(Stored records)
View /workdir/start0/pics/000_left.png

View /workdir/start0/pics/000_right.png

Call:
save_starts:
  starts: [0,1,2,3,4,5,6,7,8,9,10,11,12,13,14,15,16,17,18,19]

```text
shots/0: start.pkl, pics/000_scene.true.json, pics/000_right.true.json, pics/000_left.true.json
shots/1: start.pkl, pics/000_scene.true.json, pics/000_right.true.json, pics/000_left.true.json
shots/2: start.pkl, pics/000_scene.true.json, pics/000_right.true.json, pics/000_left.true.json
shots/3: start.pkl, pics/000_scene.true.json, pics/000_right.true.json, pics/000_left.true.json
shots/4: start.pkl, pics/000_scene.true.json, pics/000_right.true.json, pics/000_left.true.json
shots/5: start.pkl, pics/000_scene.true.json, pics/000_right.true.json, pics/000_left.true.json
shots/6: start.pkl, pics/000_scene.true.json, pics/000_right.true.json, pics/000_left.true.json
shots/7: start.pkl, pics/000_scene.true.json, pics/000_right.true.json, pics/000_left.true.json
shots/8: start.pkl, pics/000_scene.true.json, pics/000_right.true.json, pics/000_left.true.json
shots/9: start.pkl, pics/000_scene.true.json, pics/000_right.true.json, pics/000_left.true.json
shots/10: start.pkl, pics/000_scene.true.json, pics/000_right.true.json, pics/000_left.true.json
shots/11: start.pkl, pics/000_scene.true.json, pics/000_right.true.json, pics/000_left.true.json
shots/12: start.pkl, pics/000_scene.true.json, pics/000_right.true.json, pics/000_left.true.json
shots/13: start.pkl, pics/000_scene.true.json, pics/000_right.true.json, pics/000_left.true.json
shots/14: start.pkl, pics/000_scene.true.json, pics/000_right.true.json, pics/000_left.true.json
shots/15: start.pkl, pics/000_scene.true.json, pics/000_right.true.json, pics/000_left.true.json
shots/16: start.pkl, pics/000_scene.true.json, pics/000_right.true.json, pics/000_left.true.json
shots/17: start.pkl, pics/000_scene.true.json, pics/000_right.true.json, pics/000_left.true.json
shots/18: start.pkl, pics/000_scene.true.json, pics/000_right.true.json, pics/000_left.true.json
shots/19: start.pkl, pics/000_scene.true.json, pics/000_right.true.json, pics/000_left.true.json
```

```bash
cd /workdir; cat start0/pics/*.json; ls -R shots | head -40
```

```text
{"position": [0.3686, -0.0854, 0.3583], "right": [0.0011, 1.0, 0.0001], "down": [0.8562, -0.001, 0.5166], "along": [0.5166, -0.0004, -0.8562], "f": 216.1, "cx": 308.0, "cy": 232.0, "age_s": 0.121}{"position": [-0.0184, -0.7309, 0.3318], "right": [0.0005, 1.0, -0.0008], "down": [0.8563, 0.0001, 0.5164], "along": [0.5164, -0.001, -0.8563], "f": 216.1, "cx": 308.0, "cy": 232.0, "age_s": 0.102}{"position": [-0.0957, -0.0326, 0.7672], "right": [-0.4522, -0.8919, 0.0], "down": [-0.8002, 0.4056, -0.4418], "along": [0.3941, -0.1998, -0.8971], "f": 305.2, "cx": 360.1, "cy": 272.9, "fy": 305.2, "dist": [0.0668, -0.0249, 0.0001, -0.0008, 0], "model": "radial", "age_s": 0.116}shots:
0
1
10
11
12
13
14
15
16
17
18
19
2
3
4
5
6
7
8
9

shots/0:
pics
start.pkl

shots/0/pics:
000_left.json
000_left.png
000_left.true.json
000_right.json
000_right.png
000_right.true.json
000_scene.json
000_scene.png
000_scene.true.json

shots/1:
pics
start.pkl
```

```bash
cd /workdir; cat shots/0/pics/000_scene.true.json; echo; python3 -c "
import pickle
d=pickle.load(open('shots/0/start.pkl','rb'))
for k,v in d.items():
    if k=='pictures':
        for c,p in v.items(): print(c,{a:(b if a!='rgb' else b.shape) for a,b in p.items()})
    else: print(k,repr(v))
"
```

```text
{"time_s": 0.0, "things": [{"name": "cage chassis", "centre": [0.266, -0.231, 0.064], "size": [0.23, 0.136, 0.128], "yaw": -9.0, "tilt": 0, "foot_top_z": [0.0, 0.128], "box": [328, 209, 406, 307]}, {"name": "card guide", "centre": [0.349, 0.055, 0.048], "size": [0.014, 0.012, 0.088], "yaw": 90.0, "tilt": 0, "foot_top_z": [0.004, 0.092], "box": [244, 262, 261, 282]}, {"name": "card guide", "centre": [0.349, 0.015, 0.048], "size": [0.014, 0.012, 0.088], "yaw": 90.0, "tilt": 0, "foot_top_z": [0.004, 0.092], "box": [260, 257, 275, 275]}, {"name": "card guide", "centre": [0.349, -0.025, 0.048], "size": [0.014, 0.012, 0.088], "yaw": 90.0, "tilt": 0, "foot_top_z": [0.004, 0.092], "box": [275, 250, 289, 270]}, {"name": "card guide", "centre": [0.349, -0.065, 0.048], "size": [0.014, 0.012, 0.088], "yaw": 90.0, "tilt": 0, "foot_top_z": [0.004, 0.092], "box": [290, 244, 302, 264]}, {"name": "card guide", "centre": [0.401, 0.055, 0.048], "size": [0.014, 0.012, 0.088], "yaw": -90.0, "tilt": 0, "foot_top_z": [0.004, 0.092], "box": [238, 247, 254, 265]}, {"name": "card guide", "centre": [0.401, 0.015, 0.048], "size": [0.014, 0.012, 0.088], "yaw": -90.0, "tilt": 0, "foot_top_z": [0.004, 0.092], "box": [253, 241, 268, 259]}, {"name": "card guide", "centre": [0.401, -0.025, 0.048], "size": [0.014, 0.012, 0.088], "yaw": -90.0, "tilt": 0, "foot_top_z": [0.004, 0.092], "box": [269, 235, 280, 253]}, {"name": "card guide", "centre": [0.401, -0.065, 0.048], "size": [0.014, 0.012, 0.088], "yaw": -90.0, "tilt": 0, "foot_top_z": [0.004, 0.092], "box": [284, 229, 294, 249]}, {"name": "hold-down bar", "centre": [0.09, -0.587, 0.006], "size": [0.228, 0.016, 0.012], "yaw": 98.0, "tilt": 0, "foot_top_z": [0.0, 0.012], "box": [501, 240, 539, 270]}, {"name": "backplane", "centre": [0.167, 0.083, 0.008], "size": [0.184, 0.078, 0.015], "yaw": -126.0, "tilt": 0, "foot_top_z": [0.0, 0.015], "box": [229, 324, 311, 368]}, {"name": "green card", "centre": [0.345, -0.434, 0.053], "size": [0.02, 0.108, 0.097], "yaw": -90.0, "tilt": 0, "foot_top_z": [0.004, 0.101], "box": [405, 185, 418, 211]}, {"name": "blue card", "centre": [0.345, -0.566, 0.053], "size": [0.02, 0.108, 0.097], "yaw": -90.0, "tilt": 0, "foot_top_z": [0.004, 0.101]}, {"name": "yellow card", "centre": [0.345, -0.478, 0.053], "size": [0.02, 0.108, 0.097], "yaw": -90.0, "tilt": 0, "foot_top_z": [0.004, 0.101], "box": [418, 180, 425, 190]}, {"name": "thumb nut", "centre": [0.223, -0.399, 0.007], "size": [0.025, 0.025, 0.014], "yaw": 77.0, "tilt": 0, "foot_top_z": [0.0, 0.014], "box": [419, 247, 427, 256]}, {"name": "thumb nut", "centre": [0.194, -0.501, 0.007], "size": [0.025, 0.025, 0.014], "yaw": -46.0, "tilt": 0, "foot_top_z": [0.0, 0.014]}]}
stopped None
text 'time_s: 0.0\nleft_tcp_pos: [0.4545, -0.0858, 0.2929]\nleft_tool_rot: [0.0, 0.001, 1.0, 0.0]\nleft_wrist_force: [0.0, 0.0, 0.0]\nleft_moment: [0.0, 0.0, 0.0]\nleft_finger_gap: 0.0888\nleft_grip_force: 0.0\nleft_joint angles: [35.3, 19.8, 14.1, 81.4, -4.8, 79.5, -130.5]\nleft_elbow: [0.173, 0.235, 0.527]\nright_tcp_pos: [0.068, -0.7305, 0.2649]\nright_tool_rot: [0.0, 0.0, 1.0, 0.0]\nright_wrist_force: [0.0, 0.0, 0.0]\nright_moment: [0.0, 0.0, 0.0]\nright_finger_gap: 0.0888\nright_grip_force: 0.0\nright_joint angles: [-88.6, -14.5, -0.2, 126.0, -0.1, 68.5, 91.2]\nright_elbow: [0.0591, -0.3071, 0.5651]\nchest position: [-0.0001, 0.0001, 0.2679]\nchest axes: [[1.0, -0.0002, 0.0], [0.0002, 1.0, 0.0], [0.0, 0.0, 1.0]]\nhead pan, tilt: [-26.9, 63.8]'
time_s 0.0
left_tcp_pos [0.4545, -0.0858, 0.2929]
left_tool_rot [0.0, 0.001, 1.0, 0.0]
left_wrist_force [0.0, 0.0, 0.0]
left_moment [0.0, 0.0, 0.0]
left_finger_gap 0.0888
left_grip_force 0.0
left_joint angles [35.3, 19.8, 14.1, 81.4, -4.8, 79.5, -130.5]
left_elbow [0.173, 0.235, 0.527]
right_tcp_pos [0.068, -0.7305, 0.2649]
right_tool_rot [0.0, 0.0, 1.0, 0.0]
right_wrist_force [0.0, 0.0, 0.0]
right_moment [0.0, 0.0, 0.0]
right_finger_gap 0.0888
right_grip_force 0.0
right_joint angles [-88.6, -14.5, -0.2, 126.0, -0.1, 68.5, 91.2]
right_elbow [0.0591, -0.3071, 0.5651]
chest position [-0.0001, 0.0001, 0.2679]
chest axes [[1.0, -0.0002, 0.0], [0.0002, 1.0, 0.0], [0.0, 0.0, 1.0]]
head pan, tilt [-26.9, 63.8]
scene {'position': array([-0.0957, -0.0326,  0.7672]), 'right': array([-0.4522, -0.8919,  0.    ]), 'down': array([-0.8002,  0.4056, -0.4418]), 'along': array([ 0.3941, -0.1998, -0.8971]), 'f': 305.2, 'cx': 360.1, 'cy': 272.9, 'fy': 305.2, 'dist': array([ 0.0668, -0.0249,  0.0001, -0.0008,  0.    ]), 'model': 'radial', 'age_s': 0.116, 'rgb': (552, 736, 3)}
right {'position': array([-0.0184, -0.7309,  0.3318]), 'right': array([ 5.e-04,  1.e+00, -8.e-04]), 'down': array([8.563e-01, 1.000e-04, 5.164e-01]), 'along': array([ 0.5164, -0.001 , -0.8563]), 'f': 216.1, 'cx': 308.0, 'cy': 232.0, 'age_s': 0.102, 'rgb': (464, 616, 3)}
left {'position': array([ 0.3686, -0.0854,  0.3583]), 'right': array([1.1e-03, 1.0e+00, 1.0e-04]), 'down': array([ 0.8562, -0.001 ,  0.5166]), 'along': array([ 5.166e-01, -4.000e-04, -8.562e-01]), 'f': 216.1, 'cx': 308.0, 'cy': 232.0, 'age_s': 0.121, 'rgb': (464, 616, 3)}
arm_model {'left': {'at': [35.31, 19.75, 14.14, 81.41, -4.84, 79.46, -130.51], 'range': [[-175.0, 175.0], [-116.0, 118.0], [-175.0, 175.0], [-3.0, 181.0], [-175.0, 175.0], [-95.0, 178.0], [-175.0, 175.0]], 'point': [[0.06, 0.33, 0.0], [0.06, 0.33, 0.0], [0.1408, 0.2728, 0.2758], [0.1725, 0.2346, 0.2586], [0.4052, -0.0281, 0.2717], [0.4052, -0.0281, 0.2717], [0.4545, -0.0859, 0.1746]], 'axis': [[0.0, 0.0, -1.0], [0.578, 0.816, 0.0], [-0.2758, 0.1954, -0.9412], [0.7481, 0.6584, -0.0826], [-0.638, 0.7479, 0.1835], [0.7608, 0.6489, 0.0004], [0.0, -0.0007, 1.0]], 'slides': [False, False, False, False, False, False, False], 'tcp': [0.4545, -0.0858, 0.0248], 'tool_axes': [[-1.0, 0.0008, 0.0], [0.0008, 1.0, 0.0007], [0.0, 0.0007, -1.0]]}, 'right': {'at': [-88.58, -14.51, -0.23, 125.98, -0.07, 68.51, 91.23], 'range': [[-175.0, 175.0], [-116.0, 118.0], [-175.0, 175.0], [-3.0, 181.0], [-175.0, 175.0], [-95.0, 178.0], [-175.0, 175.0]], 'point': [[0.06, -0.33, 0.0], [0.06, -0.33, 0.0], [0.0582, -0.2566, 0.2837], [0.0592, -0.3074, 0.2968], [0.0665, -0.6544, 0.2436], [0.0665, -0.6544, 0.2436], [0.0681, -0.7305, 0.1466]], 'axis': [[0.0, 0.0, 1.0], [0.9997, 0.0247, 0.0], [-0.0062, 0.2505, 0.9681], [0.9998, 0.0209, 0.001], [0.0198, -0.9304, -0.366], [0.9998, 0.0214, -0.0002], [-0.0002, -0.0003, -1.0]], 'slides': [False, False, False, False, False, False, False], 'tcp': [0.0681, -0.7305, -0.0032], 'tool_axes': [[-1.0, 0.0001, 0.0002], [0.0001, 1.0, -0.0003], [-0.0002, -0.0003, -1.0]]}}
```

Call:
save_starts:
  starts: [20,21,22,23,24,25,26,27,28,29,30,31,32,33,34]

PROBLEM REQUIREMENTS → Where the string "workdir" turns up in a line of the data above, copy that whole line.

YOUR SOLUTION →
View /workdir/start0/pics/000_left.png
View /workdir/start0/pics/000_right.png
cd /workdir; cat start0/pics/*.json; ls -R shots | head -40
cd /workdir; cat shots/0/pics/000_scene.true.json; echo; python3 -c "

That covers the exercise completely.